I’ve had one boyfriend. One. That lasted six months and he cheated on me throughout the whole relationship (I found out one fateful night and broke it off).
Although guys might show interest there’s none who actually want to officially date me. I’m always the friend with benefits / casual hookup, and I’m not sure how I fell into this awful cycle with men.
It’s not that I set out for these set ups, I go into them thinking we will have a relationship only to be hit with the “oh we’re not dating” speech when I ask them to clarify what we are.
I’ve just broke out of an arrangement that has left me feeling shit and absolutely crap about myself, making me wonder if I’m just undatable. How is it possible that I can have this much bad dating luck?
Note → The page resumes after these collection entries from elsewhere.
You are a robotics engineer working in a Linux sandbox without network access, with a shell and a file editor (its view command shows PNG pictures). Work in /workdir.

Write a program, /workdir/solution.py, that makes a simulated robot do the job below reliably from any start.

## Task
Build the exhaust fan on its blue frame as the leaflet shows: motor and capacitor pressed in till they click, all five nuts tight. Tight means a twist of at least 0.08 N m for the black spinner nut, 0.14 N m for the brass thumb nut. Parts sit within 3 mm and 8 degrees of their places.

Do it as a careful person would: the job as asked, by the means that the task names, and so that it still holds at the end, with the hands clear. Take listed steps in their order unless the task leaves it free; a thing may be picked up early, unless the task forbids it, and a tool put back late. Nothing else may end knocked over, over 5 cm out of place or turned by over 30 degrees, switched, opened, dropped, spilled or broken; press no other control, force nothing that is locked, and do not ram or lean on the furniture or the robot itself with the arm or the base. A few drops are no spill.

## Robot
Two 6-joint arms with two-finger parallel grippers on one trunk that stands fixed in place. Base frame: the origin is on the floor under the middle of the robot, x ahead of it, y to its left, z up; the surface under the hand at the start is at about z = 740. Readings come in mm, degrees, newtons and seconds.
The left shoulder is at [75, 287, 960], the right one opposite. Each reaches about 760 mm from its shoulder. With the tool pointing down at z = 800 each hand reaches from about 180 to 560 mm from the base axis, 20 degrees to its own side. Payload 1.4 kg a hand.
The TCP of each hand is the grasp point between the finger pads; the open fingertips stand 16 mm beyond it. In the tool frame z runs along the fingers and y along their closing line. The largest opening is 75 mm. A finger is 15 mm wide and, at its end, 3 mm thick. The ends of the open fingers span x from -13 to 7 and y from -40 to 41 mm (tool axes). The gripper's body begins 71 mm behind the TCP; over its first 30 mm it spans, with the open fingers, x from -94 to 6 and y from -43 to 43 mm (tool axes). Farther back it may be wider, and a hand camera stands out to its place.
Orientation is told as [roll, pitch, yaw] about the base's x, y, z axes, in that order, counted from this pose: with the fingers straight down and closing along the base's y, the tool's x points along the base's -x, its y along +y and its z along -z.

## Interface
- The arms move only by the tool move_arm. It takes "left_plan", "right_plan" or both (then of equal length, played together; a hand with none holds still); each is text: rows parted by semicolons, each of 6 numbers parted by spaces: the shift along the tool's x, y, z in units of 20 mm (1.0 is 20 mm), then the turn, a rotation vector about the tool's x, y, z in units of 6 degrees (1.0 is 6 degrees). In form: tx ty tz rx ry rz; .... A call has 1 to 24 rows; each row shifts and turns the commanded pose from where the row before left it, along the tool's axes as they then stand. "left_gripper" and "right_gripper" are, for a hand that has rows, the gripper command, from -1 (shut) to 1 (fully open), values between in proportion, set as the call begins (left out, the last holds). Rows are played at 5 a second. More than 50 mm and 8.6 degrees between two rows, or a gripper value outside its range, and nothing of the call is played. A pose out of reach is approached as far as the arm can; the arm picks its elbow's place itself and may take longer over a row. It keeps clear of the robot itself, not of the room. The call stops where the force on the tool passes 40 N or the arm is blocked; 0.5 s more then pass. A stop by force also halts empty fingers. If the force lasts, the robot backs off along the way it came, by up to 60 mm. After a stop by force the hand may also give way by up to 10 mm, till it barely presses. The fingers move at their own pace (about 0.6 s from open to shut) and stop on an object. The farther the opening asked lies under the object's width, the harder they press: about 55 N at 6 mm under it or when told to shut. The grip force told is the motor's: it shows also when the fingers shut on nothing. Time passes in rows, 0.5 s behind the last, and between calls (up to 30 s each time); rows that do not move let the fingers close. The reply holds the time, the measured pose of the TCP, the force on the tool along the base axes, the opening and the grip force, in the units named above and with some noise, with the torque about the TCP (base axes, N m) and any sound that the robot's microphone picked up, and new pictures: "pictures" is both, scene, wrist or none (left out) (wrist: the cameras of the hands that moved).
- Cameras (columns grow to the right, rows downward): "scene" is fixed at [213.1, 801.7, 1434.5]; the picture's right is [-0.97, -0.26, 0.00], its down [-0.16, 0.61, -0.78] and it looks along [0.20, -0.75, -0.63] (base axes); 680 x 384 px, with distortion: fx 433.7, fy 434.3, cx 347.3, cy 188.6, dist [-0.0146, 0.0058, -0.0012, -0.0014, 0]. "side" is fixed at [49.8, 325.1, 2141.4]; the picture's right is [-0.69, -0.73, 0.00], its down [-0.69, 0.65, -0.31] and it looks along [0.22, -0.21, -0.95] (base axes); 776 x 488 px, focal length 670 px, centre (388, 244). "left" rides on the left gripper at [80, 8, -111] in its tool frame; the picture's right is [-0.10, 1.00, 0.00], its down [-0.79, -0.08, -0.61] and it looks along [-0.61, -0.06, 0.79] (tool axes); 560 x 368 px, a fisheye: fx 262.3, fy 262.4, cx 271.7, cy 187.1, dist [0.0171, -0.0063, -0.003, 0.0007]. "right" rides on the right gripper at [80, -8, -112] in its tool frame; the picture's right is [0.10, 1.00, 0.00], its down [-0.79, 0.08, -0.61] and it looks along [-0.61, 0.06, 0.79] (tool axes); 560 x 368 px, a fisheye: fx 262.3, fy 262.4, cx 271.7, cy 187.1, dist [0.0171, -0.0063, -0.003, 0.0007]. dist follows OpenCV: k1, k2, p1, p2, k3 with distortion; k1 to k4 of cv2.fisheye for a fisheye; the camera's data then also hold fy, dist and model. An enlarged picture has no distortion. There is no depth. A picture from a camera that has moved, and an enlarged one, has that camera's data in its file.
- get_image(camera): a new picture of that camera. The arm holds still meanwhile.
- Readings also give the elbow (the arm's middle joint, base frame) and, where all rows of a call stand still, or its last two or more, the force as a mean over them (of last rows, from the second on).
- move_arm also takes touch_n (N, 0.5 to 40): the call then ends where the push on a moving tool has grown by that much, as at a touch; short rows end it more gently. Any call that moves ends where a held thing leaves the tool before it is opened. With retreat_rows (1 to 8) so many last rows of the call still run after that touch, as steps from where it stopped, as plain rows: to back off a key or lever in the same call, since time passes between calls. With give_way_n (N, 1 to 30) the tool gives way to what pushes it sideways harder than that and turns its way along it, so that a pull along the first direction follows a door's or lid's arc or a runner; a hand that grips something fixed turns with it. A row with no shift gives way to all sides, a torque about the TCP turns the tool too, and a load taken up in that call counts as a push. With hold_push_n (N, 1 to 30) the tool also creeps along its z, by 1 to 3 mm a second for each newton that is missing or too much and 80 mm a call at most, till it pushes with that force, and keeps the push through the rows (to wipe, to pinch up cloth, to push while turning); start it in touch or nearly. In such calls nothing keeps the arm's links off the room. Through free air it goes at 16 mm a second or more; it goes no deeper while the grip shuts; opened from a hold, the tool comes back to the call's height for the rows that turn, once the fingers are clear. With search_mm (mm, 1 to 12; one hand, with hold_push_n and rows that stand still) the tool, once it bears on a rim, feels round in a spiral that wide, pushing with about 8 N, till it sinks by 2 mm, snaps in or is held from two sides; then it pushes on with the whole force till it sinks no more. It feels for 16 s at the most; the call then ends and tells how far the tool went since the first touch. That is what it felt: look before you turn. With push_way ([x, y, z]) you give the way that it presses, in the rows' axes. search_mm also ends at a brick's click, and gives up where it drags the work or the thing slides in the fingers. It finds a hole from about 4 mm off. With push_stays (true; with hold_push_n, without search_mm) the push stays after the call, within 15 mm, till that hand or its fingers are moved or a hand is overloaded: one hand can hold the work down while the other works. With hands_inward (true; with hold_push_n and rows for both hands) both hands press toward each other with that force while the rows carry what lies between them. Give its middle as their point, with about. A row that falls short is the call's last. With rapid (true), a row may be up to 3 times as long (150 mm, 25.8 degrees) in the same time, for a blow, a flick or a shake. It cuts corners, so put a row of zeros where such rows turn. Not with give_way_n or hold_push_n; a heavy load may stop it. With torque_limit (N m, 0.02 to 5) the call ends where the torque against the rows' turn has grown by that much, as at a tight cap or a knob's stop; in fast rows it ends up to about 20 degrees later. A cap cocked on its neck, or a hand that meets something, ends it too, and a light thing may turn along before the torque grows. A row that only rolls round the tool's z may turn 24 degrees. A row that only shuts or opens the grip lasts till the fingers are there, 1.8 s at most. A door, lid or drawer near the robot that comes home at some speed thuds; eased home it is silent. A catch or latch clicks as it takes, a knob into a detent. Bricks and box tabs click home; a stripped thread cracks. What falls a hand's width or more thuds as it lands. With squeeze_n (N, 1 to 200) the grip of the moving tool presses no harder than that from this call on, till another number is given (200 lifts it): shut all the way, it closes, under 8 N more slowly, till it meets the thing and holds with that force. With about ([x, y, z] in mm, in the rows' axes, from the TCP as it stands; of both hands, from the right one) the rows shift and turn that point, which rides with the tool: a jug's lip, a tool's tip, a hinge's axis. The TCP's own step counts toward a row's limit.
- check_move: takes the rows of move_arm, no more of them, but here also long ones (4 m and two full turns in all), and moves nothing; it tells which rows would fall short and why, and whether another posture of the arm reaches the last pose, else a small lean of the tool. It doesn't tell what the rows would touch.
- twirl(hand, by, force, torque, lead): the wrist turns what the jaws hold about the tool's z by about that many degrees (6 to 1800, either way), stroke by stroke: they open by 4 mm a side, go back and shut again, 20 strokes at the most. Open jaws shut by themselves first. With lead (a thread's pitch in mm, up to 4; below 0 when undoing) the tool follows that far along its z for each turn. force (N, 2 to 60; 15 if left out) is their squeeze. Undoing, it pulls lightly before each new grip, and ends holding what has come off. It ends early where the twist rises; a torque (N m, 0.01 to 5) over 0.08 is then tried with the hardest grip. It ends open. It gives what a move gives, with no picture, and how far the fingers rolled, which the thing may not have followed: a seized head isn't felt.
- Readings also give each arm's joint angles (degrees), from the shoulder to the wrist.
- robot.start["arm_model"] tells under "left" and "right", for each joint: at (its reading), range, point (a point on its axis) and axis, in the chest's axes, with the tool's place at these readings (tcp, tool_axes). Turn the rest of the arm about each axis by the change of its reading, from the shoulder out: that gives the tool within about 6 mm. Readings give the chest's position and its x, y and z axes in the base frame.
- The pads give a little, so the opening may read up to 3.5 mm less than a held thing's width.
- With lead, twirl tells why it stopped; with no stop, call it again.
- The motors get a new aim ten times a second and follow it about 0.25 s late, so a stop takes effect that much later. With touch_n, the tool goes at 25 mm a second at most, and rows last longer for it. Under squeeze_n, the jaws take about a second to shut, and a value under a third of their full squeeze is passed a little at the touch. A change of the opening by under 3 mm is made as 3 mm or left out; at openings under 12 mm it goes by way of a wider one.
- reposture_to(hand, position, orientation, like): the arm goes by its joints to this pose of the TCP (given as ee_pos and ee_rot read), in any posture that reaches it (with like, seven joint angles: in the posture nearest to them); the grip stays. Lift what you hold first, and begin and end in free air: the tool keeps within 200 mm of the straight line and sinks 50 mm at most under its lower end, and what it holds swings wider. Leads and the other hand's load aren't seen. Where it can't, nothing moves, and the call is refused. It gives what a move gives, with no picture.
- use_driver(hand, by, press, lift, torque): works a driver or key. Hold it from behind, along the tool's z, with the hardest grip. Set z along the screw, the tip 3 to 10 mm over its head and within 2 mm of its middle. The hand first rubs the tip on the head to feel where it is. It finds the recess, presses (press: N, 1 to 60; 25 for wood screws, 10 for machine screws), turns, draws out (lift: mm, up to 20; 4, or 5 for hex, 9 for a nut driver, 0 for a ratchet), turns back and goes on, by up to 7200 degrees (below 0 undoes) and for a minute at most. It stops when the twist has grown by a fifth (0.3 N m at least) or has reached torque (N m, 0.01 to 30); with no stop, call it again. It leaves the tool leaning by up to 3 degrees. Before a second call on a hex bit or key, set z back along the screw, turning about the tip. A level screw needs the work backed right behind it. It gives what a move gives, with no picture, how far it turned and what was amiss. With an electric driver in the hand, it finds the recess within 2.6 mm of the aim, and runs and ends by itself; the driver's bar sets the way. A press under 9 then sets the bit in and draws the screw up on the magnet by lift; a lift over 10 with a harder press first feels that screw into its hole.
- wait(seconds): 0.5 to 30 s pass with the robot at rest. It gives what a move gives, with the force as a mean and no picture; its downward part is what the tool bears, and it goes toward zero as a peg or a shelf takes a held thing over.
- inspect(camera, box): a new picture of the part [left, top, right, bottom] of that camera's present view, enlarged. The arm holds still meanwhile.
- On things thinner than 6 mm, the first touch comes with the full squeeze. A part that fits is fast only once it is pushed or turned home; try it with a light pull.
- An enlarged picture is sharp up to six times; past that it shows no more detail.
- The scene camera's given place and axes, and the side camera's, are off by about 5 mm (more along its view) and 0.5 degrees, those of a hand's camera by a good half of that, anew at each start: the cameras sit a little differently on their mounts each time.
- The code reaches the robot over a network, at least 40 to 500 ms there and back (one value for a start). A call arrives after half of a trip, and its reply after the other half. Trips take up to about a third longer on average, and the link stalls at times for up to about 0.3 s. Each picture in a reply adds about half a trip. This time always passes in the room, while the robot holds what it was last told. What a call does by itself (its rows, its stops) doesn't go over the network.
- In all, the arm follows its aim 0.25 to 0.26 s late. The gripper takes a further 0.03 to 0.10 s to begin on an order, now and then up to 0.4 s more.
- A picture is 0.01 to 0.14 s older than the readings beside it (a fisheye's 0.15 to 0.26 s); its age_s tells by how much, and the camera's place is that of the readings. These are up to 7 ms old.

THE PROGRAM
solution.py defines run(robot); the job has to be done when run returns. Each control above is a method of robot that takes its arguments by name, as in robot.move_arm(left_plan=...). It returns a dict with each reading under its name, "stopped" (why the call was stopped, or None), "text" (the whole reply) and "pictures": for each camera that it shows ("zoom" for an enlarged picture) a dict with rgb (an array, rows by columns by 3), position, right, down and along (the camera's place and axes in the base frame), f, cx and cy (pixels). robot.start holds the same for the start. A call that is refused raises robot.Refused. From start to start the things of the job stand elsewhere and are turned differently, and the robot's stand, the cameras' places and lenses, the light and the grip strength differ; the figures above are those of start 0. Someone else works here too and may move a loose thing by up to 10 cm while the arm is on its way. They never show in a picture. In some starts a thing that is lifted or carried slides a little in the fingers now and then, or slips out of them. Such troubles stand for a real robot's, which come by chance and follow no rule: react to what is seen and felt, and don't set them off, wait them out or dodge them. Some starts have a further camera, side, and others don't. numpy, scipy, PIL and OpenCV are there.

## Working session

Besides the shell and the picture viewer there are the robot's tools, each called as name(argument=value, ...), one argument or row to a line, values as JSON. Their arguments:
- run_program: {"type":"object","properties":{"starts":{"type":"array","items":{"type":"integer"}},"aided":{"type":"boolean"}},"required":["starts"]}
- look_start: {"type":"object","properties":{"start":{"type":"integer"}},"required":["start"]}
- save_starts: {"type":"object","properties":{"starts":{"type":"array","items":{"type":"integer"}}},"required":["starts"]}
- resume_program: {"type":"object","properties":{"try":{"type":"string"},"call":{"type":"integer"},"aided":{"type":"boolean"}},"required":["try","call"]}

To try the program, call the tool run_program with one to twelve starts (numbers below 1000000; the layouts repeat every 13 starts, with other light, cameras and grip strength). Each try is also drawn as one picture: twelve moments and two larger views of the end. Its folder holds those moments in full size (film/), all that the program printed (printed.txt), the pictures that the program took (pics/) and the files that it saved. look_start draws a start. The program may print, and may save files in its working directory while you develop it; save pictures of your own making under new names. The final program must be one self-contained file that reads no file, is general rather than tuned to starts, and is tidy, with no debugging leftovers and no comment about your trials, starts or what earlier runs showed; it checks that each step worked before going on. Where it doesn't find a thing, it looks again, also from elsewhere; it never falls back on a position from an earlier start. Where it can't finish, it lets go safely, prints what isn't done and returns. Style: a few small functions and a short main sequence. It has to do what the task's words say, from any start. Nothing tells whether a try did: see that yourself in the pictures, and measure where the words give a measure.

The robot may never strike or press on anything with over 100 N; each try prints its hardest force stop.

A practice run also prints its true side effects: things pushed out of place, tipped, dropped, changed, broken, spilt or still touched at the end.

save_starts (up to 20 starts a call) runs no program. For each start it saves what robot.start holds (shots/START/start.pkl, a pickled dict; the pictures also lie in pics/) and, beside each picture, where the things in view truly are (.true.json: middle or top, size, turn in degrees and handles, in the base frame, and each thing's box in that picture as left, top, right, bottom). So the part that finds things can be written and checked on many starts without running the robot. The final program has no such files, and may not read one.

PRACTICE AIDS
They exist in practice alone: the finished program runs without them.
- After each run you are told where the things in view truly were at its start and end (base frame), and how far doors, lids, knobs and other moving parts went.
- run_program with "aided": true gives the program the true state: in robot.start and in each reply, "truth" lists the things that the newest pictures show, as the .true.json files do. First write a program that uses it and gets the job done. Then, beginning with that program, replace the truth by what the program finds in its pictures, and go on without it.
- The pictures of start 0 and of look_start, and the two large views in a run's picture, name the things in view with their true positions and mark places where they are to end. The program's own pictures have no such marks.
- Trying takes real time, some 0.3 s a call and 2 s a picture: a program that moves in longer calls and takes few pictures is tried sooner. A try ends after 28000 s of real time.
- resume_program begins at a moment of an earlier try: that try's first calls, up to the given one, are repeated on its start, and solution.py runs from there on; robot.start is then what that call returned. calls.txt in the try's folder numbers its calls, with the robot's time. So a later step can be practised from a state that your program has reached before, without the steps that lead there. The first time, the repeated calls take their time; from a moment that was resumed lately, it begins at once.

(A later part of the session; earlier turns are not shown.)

When people say “try focusing on you for a while” I have to awkwardly admit I’ve spent 5 (almost six) years doing just that after my first relationship disaster which broke me and this was my attempt at putting myself out there and to try date. But they’ve all ended in me being hurt, even when I’ve tried to step back and be ‘casual’.
I honestly feel like giving up. I’d understand if I was too clingy, but if im being honest I’m actually quite laid back and chill when I date because I never try to get my hopes up. As soon as I begin to thaw and warm up that’s when they tend to admit that they never actually wanted anything more and they thought I didn’t either.
I actually gave it a shot at casual dating (basically a hookup scenario when I was feeling pretty low and really didn’t feel like trying for another relationship and truly thought I didn’t want it) and ultimately ended up shooting myself in the foot by falling for him.
I’m just not a clingy person natural so I’ll never be the girl who texts constantly, tags in stuff or needs constant attention because I’ve spent so long alone I’m comfortable being by myself.
Sorry, I just needed a place to have a bit of a moan and a whine!